ぼくの故郷は東京の南にある伊豆諸島の三宅島。丸い島の真ん中には雄山と呼ばれる山があり、まわりは黒潮が注ぎ込む豊かな海だ。
ぼくは、小さいころから自然と触れ合うことが好きだった。お父さんと近くの漁港の防波堤へ行って、よくメジナやムロアジを釣った。釣った魚は持ち帰り、いつもお母さんが料理してくれた。
雄山のてっぺんまで登り、山頂の近くにあった湿原でピクニックをしたこともあった。そんな雄山は家の窓からいつも見え、見守られているような気がした。
あの日までは。
“わくわく”の避難生活

2000年8月末
小学5年生のぼくは東京のあきる野市にいた。
島から離れることになったんだ。
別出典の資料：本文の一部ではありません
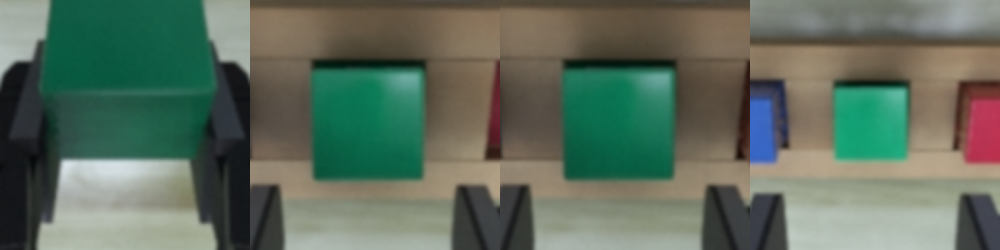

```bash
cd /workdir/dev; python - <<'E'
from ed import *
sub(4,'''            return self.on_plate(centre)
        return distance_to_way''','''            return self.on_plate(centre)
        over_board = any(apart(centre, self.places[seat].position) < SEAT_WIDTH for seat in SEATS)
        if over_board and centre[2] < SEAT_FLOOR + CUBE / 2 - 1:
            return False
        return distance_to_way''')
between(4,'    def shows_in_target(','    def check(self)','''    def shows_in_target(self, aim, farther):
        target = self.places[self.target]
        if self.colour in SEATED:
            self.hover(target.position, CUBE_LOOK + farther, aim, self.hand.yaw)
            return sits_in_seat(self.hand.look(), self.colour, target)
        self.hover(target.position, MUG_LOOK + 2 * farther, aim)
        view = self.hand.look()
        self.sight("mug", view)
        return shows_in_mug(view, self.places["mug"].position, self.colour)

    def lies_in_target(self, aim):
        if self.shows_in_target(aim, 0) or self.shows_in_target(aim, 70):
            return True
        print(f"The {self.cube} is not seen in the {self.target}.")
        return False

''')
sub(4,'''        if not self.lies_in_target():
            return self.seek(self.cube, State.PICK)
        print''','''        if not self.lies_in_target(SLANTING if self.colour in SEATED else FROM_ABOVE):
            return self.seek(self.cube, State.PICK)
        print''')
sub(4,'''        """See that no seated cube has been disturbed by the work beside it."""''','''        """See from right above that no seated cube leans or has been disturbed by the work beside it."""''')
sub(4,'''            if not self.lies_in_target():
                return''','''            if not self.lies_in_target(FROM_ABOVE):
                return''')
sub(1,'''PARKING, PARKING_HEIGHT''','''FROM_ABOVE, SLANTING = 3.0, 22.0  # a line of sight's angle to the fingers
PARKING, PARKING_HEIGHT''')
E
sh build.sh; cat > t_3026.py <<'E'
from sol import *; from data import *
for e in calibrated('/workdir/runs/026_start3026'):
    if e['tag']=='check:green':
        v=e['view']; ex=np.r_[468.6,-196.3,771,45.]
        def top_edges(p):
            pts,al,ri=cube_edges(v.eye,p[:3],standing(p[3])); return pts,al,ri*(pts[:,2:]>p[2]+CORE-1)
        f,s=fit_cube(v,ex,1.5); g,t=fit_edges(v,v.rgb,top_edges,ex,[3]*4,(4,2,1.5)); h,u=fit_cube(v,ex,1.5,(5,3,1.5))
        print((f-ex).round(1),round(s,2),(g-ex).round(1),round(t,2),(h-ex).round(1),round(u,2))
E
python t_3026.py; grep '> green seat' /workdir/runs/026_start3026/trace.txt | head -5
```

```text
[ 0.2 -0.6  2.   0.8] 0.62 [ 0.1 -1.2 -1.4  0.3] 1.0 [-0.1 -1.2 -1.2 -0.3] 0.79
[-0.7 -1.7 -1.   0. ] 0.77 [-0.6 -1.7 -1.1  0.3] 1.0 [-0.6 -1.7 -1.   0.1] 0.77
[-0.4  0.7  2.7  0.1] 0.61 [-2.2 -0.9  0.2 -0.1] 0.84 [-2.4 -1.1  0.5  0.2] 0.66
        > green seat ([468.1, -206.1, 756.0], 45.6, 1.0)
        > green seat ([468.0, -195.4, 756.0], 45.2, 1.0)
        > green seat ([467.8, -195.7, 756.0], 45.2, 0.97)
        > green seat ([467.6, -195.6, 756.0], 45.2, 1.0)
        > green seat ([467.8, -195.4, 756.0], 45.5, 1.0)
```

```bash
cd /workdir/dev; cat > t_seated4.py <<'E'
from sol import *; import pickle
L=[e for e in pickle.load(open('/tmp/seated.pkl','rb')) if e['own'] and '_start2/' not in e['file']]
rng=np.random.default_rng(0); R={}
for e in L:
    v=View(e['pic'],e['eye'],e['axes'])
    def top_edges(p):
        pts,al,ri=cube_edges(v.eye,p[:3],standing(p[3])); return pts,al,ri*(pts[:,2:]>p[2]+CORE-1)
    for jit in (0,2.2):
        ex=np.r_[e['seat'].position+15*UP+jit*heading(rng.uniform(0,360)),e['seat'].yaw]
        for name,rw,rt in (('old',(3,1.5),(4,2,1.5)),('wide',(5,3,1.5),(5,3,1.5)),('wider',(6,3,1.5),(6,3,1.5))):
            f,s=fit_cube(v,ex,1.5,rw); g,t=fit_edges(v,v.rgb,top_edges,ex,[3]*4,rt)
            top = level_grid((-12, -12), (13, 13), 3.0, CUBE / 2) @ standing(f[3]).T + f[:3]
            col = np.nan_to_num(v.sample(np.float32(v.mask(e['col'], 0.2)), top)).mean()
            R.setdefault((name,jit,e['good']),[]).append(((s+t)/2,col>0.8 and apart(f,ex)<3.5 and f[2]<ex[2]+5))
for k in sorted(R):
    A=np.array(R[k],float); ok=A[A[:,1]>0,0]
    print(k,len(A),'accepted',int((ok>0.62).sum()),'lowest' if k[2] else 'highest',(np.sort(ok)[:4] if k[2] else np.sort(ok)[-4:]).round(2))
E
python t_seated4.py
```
お父さんとお母さんはいない。
島に住んでいたぼくたち=小学生、中学生、高校生、先生の集団生活。
JR浜松町駅の近くにある竹芝桟橋からあきる野市までの移動は、島でふだん乗ることがないバスだった。それまでほとんど交流のなかった、島のほかの地区の同級生たちとも一緒に過ごすことになった。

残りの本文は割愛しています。